Il existe deux raisons principales pour effectuer un DPI. Le premier concerne le couple sujet aux maladies génétiques. Par exemple, si une mère sait qu'elle est atteinte d'hémophilie, elle peut opter pour le DPI et choisir de ne pas implanter d'embryons présentant un résultat positif pour la maladie. Une grande variété de maladies génétiques peuvent être dépistées avec l'utilisation de sa procédure, y compris la maladie de Huntington, le syndrome de l'X fragile et la fibrose kystique, parmi beaucoup d'autres.
Le DPI est également utilisé pour rechercher l’aneuploïdie, un nombre inhabituel de chromosomes pouvant causer des problèmes médicaux; le risque d'aneuploïdie est accru chez les mères plus âgées. Dans le cas de la trisomie, une personne a trois chromosomes où il devrait y avoir une paire et, dans la monosomie, un seul chromosome est présent plutôt qu'une paire.
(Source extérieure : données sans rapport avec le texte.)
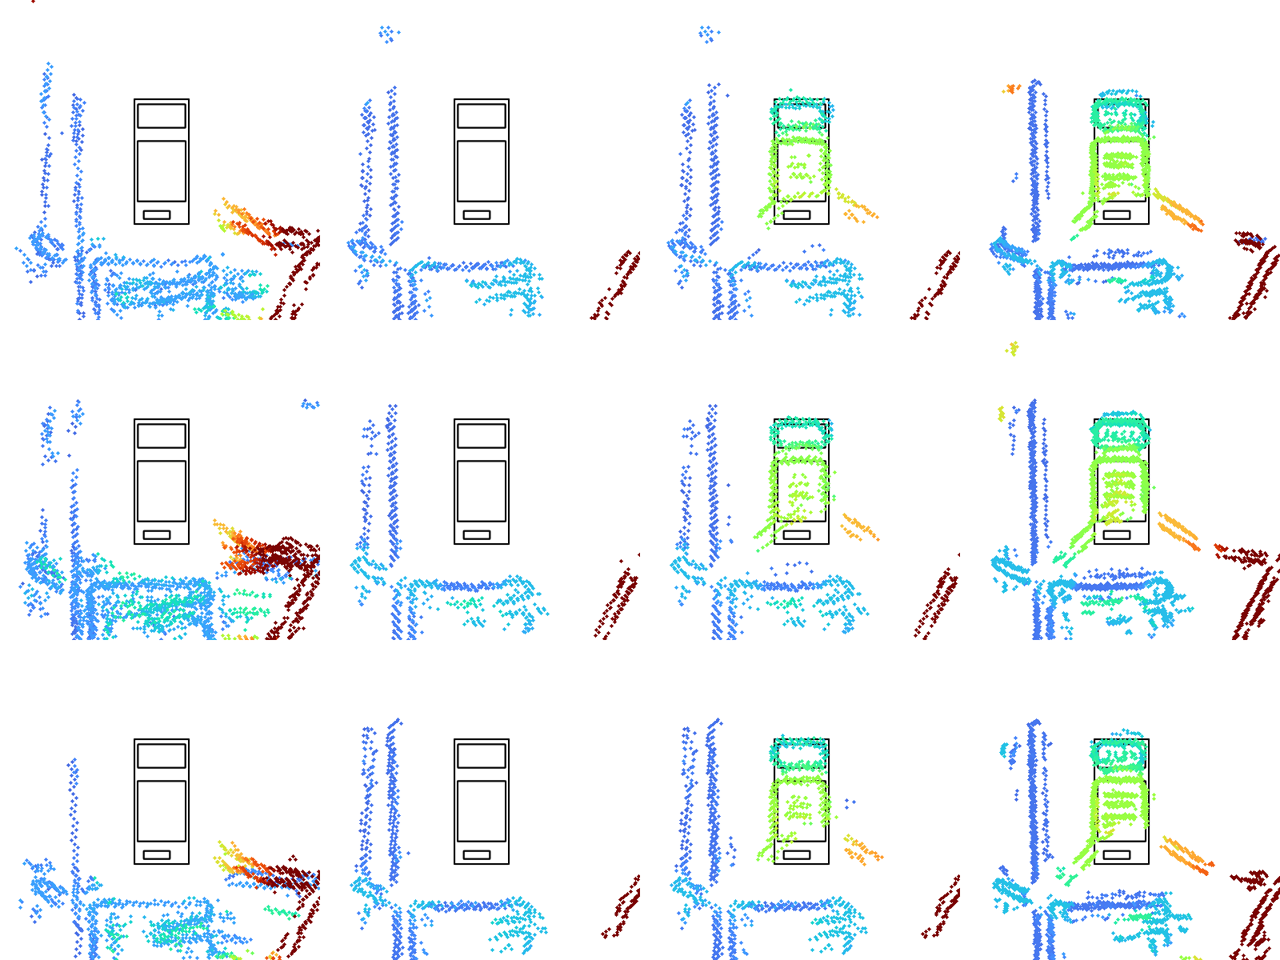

L'aneuploïdie peut causer diverses anomalies congénitales, et son dépistage peut permettre aux personnes d'éliminer les embryons porteurs de telles anomalies congénitales.
Il existe un certain nombre de préoccupations éthiques concernant le DPI. Bien qu’il ne permette pas aux parents de choisir des «bébés de designer», il crée des situations dans lesquelles les parents pourraient choisir de se débarrasser des embryons prédisposés au cancer, à la surdité, à la cécité et à d’autres conditions qui ne sont pas nécessairement fatales, selon la manière dont ils sont traités. . Certains bioéthiciens craignent que cette procédure ne crée une situation dans laquelle les gens pourraient apprécier certaines formes de vie plutôt que d'autres. Cela permet également aux gens de choisir des garçons ou des filles, une autre pratique controversée, et certains éthiciens recommandent la mise en place de lignes fermes quant à l’utilisation du DPI dans les décisions en matière de procréation, ce qui a donné lieu à davantage de débats.
Le DPI présente des avantages certains. Par exemple, certains embryons ne pourront pas se développer en raison de défauts génétiques profonds et leur élimination augmente les chances d’une grossesse en santé. Les parents peuvent également utiliser les connaissances acquises lors du dépistage pour éclairer les décisions de santé de leurs enfants, ce qui peut réduire le besoin de cycles de FIV supplémentaires en augmentant les chances de donner naissance à un bébé.
Le DPI n’est pas, bien sûr, sans faille. Il est possible d'omettre des défauts génétiques, en fonction de la cellule biopsiée, ou de diagnostiquer de manière erronée des défauts. Certains professionnels de la santé s'inquiètent également de ce que cela pourrait interférer avec le développement de l'embryon, car il implique le retrait d'une cellule à un stade critique du développement de l'embryon.